1. In this case which has been stated by the Income-tax Appellate Tribunal under s. 64(3) of the E.D. Act, 1953, the following two questions have been submitted to the court for its opinion :
'1. Whether, on the facts and circumstances of the case, the Appellate Tribunal was justified in holding that the provisions of section 10 are not applicable in respect of the gift of Rs. 1,20,000 ?
2. Whether, on the facts and circumstances of the case, the Appellate Tribunal was justified in holding that only 1/4th and not the whole share of the value of goodwill of the firm has passes on to the accountable person ?'
2. The facts in so far as they are material for the determination of the above two questions are very few and may be briefly stated. The deceased Haji Latif Gani Kachhi made a gift of Rs. 40,000 to each of his three sons on May 19, 1955. This amount was handed over to the sons. Three days later, on May 22, 1955, his sons entered into a partnership with their father under a deed of partnership dated May 22, 1955, in respect of the business which till then the deceased was carrying on as a sole proprietor. As their capital contribution to the said partnership each of the sons brought in a sum of Rs. 40,000. The shares of the deceased and the three sons in the profits and loses of the said firm were equal, that is, four annas or 25 per cent. each. The deceased died on June 15, 1957. Out of the three sons the two respondents before us are the accountable persons.
3. In his order of assessment to estate duty of the estate duty f the estate left by the deceased, the Deputy Controller of Estate Duty held that the deceased was not entirely excluded from the aggregate sum of Rs. 1,20,000 gifted by him to his three sons as aforesaid and he, therefore, included the said amount in the dutiable amount. He further held that the share of the goodwill of the three sons, namely, the three-fourths share of the goodwill, came out of the aforesaid sum gifted as mentioned above and, therefore, the value of the said three-fourths share should also be included in the dutiable amount in addition to the one-fourth share of the deceased in the goodwill. This order of the Deputy Controller was confirmed in appeal by the Appellate Controller. The Tribunal, however, held that s. 10 of the Act had no application to the case and deleted from the dutiable amount both the said aggregate sum of Rs. 1,20,000 as also the value of the three-fourths share in the goodwill of the firm.

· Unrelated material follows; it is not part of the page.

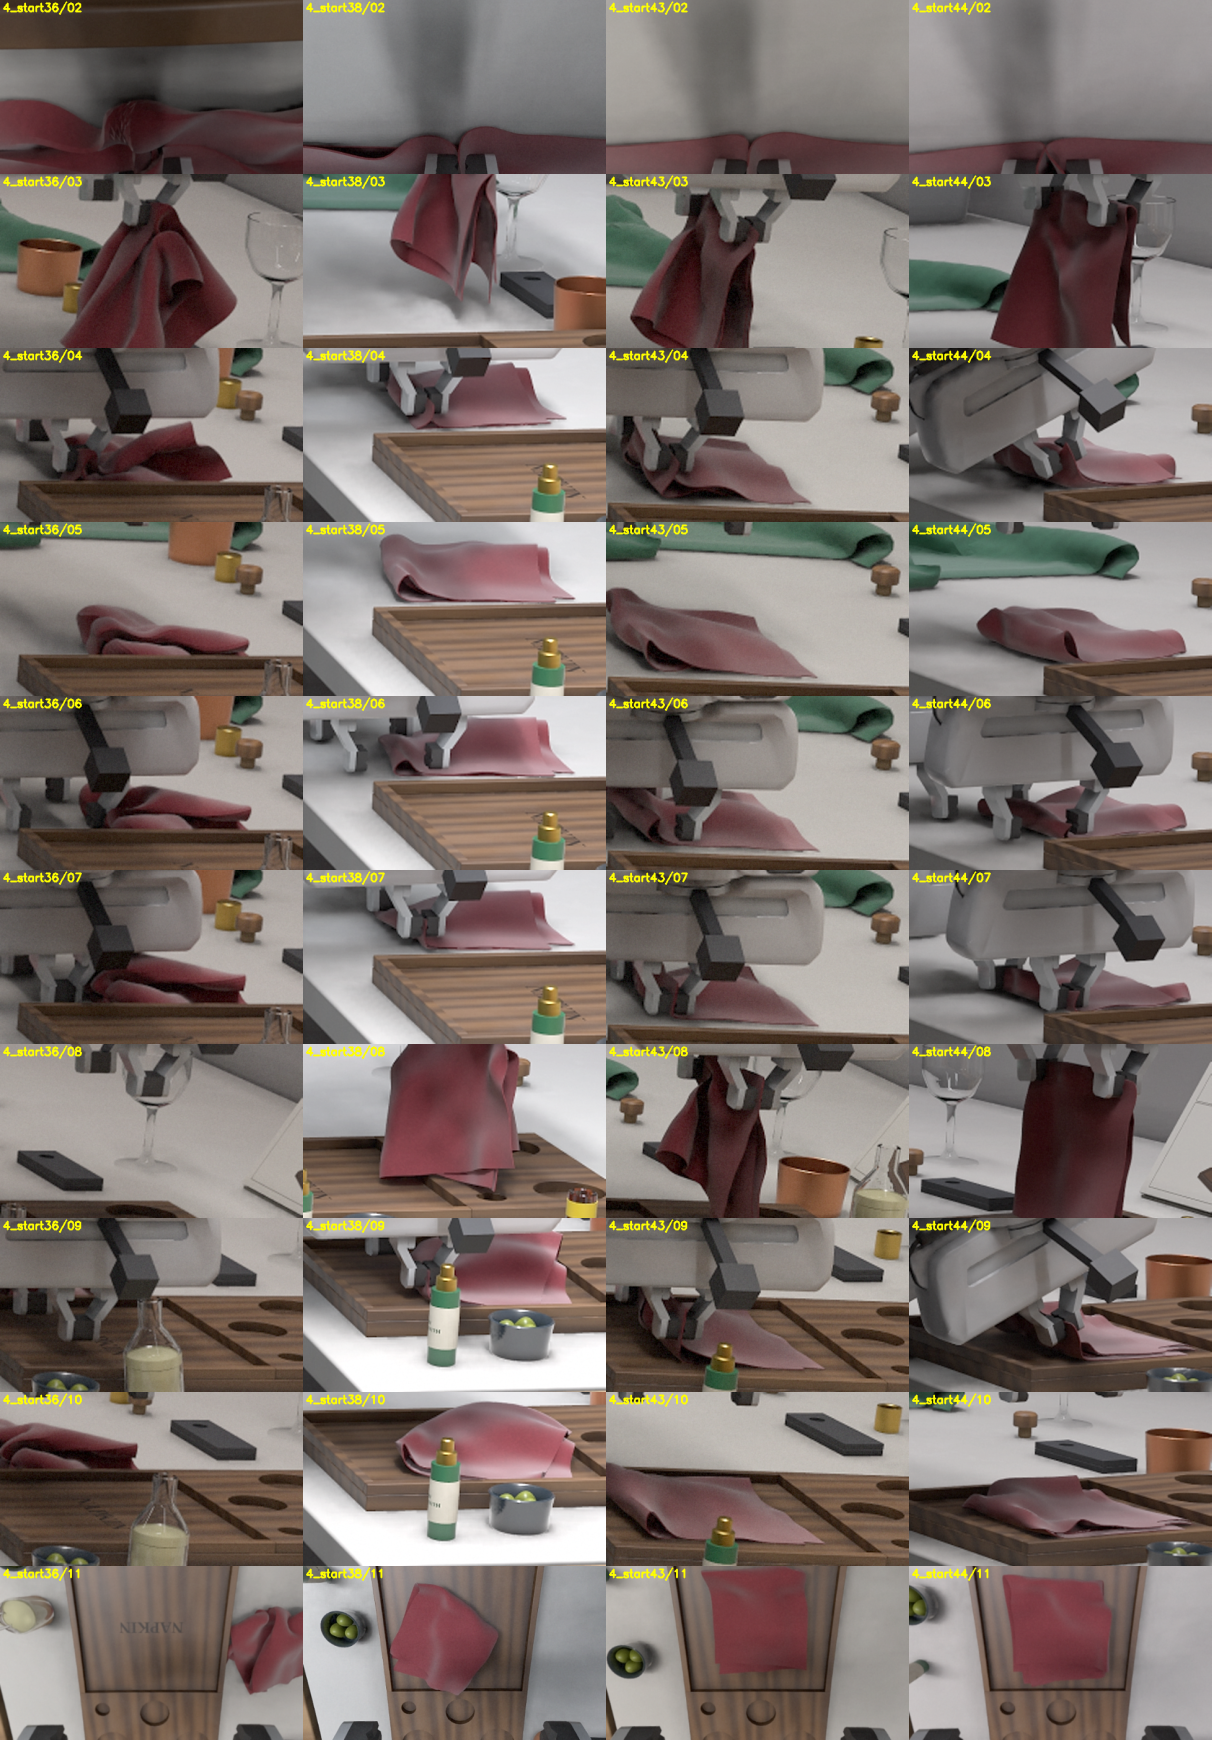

4. So far as the first question is concerned, there is no dispute between the parties that in view of the judgment of a Division Bench of this High Court (Madon and Kania JJ.) in Khatijabai Abdulla Soomar v. CED : 124ITR160(Bom) , it must be held that the deceased was entirely excluded from the possession and enjoyment of the amounts which were gifted to his three sons and that the said s. 10 did not apply and the said sum of RS. 1,20,000 could not be included in the principal value of the estate of the deceased.
5. So far as the second question is concerned, since the deceased had not retained any possession or control or enjoyment in the said sum which were gifted, the findings of the taxing authorities, that the three-fourths share of the sons in the goodwill of the said firm was as a result of the said sum of Rs. 1,20,000 was a gift to which s. 10 of the Act was attracted, cannot be sustained. If, therefore, these amounts, as gifts to the said three sons, belonged and continue to belong absolutely to the sons and identical sums were brought in by them as their contribution to the partnership capital, they had become partners in their own right and their shares the goodwill of the firm could not be said to be property which passed on the death of the deceased. It may further be pointed out that at the time when the said partnership was formed the deceased was about 82 years old and he would most certainly require the time and energy of yonder partners if the business were to be carried on. It was on this ground that this High Court held in CED v. Kantilal Nemchand : 115ITR89(Bom) , that in such a case there was sufficient consideration for the father taking his son as a partner with a share in the business and even increasing his share later on.
6. In the result, we answer the two questions referred to us as follows :
Question No. 1 in the affirmative, that is, in favour of the accountable persons and against the department.
Question No. 2 in the affirmative, that is, in favour of the accountable persons and against the department.
7. The applicant will pay to the respondent the costs of this reference.